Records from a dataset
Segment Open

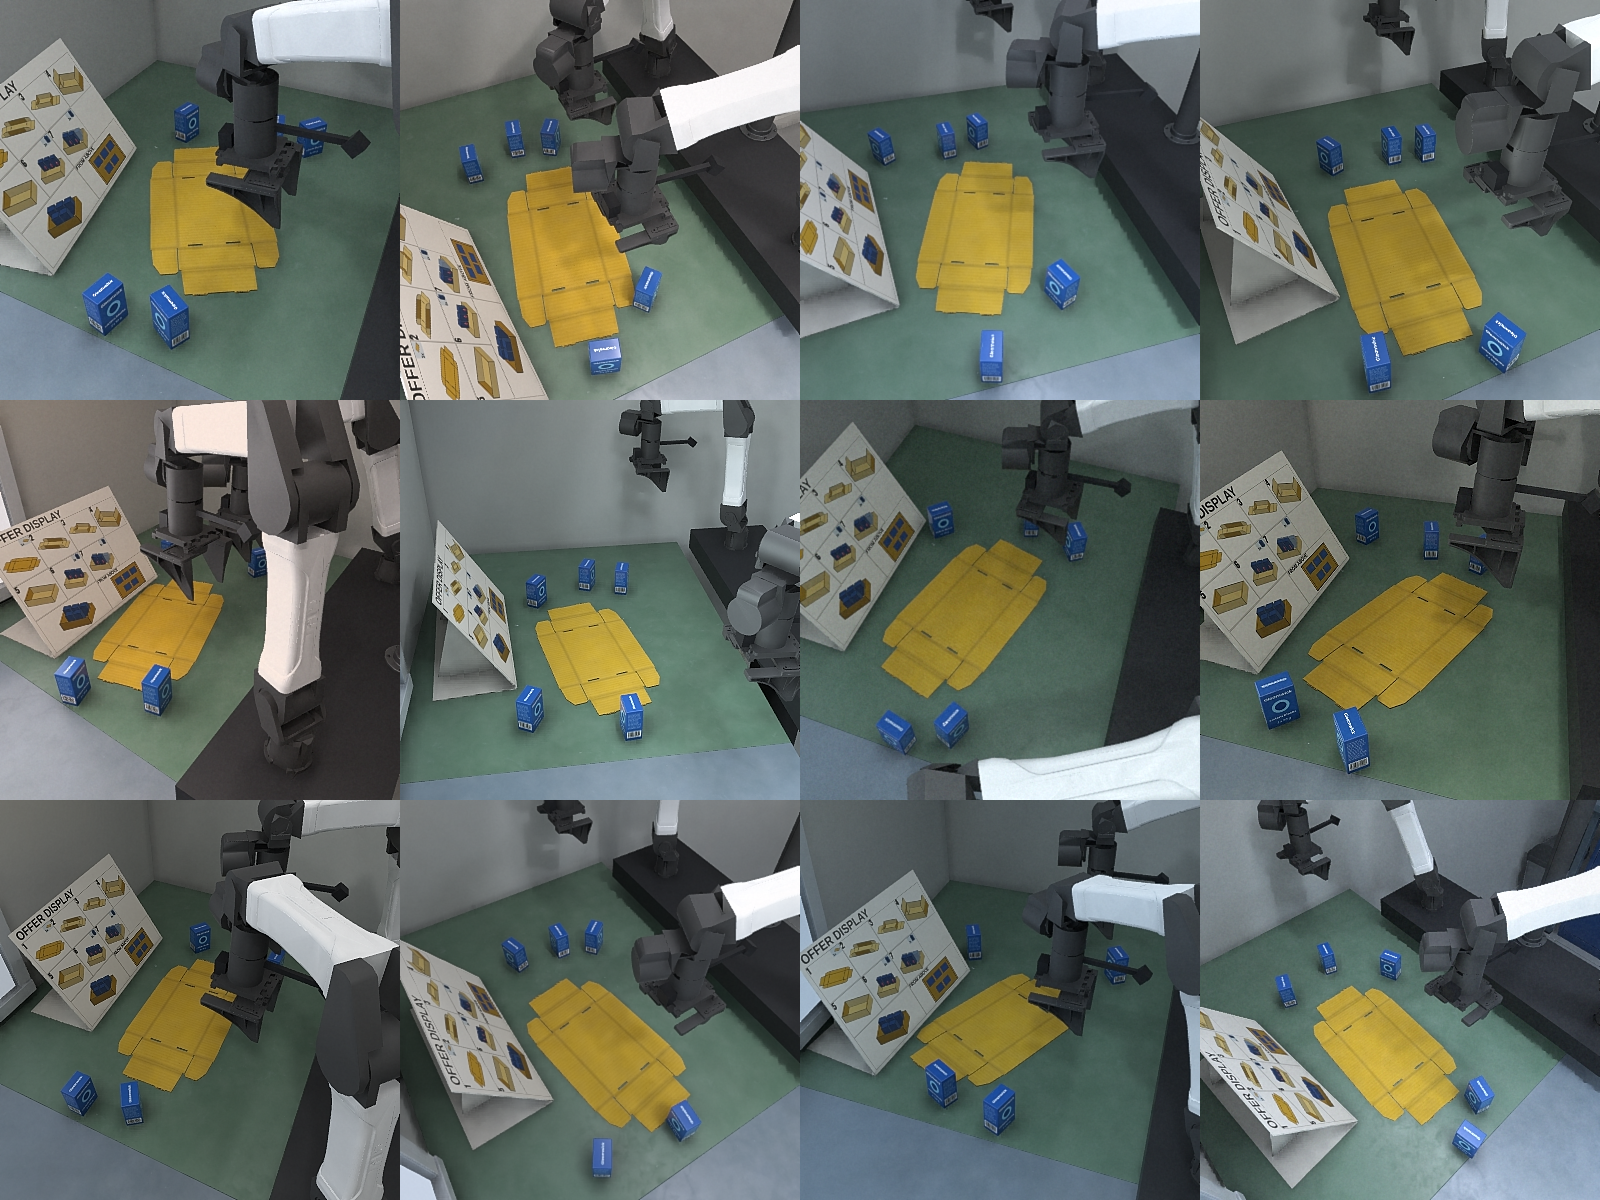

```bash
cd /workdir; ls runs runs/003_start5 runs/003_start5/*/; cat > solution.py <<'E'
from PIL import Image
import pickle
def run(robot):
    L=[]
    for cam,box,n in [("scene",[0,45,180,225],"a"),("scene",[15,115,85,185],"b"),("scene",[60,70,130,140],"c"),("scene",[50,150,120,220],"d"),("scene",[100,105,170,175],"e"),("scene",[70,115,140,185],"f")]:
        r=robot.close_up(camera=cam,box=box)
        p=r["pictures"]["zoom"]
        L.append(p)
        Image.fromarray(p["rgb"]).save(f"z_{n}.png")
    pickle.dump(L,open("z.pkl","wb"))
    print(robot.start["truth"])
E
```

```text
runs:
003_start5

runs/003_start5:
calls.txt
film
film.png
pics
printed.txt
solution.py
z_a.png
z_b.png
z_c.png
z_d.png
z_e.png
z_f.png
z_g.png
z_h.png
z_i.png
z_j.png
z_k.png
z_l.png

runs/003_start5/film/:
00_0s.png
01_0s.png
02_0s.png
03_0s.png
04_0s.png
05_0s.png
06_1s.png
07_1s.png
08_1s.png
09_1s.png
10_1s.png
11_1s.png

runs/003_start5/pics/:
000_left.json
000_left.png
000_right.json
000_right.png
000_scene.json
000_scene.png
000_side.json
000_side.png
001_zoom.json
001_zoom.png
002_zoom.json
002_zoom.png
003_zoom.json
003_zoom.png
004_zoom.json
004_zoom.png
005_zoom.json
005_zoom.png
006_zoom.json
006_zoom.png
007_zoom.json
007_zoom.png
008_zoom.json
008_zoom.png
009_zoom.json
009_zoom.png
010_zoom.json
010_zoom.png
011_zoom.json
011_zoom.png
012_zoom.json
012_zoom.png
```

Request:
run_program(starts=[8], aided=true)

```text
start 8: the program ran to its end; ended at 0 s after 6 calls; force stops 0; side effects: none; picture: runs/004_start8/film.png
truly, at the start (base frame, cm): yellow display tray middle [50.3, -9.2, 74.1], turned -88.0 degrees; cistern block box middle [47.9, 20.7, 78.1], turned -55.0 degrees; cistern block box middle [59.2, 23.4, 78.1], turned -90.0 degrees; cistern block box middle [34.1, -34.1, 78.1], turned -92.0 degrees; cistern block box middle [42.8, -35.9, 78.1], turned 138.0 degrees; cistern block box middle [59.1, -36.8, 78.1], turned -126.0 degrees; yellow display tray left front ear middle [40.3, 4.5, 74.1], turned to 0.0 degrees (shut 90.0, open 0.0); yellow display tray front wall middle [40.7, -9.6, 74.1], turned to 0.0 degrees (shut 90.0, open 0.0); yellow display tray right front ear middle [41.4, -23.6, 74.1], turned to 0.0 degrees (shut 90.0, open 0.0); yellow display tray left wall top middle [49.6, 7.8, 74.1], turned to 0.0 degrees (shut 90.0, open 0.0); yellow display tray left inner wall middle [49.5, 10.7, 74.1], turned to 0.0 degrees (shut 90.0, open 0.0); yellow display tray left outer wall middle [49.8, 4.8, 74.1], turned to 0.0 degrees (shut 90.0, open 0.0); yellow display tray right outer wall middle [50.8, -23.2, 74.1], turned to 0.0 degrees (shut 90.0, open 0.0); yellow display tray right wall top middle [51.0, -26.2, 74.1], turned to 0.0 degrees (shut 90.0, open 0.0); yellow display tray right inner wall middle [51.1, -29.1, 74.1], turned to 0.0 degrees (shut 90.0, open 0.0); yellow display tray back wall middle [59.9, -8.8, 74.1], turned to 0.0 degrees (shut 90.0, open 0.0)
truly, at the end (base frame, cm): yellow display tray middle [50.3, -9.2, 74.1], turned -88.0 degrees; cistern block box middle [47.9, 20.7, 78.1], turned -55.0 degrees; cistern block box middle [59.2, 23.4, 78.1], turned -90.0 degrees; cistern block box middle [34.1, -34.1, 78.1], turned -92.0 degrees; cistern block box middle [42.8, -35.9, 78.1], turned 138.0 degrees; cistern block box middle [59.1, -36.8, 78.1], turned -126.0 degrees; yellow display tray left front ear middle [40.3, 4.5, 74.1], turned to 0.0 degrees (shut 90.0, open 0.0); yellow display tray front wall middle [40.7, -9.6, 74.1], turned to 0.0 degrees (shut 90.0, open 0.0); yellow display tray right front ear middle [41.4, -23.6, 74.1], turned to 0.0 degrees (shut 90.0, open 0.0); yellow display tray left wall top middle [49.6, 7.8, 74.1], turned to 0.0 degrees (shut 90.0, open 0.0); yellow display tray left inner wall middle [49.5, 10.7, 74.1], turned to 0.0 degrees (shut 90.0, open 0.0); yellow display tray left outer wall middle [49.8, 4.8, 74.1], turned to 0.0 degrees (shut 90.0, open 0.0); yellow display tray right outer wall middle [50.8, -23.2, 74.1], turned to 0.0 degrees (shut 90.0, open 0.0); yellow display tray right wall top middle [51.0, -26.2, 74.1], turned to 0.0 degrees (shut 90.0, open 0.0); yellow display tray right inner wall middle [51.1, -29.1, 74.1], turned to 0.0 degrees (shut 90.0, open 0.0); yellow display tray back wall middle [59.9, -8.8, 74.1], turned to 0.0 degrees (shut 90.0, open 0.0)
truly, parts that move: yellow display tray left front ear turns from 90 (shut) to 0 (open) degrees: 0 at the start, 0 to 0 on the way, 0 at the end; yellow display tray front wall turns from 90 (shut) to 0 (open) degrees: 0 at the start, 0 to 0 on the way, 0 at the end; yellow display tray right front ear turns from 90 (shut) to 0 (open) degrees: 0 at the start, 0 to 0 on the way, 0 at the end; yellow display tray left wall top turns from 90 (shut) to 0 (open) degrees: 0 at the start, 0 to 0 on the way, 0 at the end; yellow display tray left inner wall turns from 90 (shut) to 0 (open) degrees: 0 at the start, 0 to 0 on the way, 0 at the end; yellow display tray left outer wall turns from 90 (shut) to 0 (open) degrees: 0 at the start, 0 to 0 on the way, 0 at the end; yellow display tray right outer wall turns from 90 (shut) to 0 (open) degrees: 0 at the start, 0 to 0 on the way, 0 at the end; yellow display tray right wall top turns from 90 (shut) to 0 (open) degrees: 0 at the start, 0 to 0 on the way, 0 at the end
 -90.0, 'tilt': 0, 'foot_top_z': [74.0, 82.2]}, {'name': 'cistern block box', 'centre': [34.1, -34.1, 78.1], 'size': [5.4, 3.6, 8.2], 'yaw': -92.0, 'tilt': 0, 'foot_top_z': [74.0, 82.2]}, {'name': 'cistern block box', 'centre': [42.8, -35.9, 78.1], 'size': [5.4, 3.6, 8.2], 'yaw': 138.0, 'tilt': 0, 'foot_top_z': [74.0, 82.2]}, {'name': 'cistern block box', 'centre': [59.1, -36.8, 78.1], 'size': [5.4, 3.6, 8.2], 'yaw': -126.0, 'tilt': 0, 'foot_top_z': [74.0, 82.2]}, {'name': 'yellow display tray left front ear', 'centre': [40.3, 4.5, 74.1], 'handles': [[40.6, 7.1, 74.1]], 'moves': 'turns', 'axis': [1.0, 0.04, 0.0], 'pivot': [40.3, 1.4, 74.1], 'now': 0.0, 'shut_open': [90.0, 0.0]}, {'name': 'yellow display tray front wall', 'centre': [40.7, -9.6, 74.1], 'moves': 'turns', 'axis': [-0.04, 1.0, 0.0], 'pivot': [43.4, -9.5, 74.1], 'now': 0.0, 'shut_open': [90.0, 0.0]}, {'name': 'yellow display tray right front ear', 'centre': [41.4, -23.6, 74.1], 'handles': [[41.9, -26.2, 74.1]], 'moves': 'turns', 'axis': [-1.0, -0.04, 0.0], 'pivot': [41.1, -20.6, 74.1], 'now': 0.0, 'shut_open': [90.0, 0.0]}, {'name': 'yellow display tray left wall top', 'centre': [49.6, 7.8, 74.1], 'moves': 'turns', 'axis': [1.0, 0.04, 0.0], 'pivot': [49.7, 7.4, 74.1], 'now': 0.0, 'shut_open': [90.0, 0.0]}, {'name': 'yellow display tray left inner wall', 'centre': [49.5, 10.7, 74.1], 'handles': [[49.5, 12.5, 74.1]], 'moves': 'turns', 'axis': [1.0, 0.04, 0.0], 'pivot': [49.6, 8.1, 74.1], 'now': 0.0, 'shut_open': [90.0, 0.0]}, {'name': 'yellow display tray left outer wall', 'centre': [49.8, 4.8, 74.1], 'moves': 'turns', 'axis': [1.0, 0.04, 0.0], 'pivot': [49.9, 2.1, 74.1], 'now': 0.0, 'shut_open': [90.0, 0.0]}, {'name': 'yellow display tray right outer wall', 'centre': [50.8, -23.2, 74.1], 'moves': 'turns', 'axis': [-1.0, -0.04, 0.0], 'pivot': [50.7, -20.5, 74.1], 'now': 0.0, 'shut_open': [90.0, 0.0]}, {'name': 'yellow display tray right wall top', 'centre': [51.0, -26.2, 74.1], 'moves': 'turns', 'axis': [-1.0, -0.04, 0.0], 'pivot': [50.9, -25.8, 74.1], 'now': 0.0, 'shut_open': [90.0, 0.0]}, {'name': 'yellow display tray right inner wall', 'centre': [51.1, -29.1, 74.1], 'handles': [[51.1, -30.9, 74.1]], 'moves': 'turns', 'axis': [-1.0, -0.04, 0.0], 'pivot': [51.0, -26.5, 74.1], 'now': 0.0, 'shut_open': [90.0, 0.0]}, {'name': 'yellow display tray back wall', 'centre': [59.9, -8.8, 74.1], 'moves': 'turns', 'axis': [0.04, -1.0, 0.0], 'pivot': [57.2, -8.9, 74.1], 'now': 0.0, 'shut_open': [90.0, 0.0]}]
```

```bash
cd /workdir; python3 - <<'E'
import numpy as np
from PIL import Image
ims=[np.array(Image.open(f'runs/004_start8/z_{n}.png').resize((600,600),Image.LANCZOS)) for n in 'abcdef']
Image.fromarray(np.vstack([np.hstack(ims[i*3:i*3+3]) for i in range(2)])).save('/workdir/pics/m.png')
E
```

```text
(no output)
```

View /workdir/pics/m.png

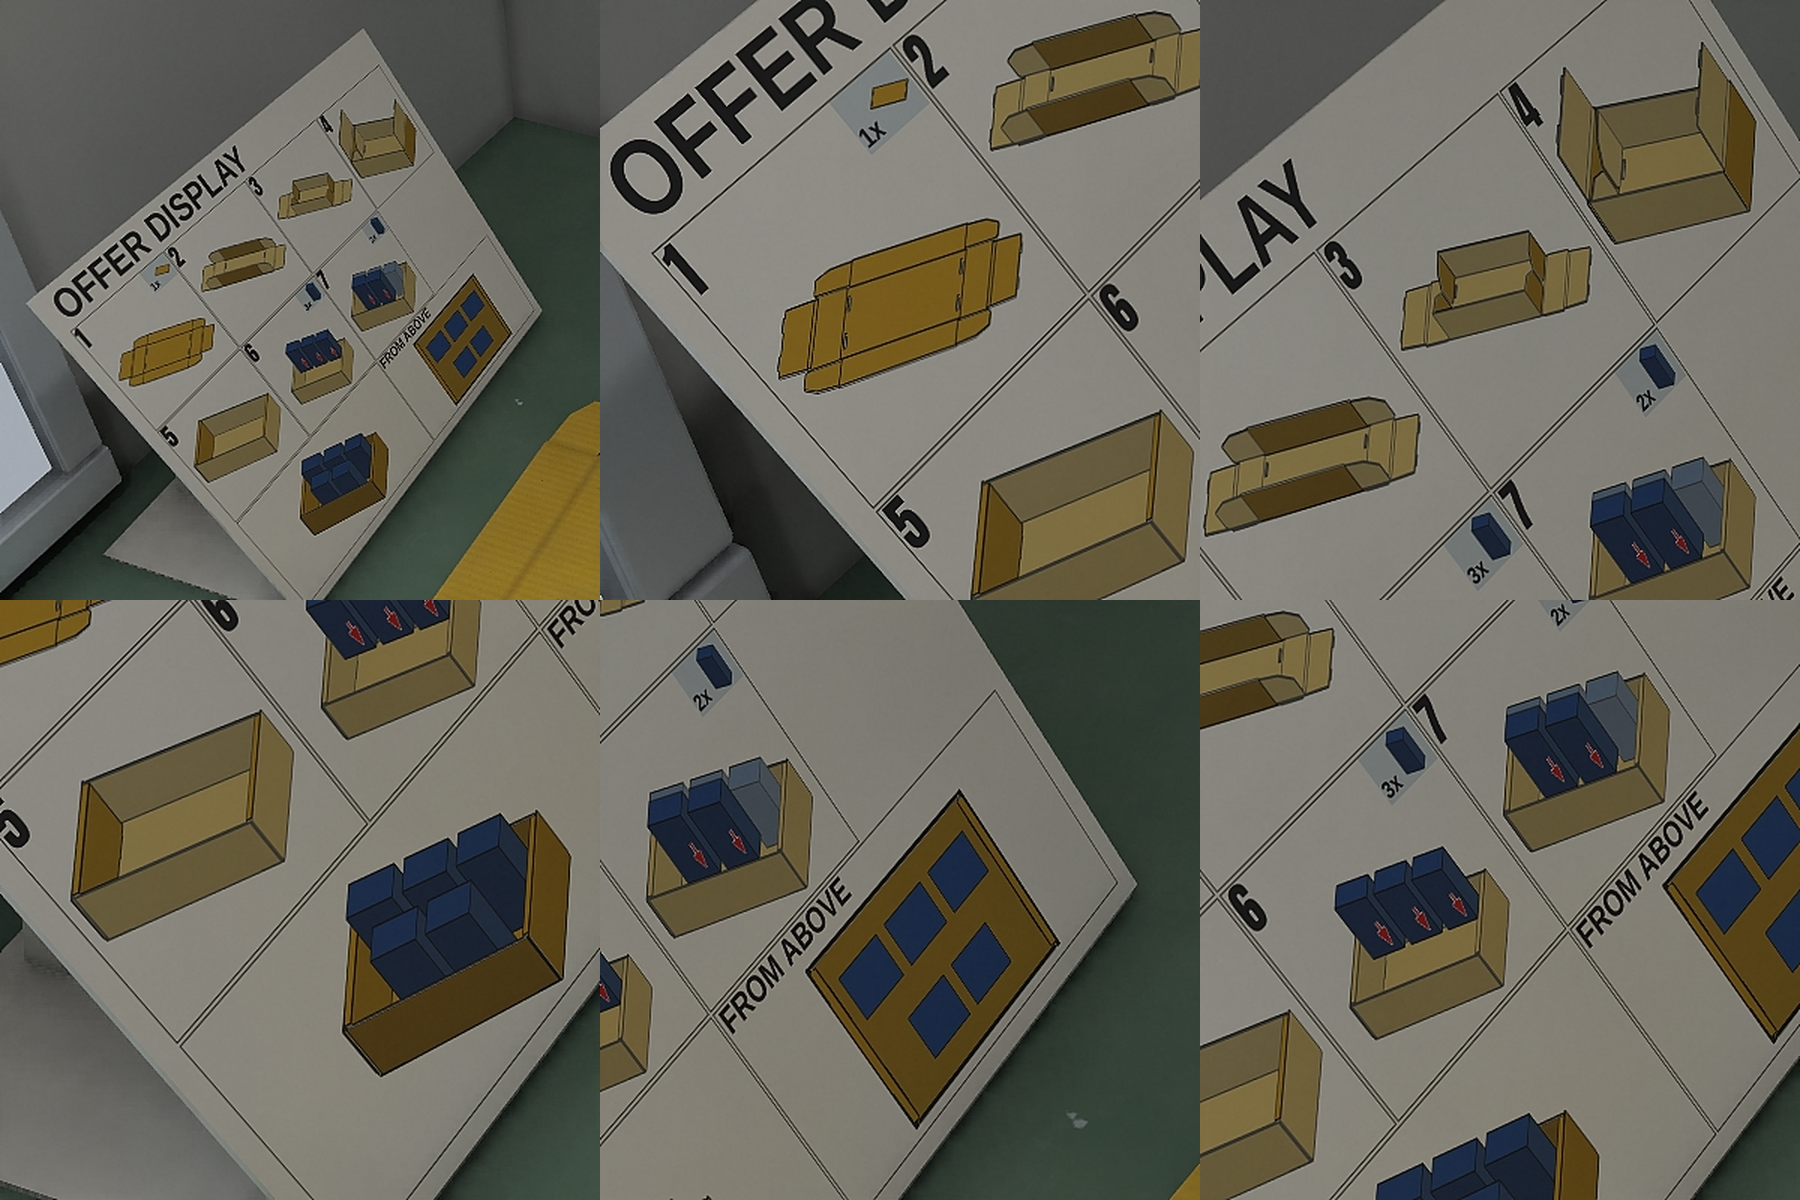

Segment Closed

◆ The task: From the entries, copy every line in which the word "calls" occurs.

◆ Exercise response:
calls.txt
start 8: the program ran to its end; ended at 0 s after 6 calls; force stops 0; side effects: none; picture: runs/004_start8/film.png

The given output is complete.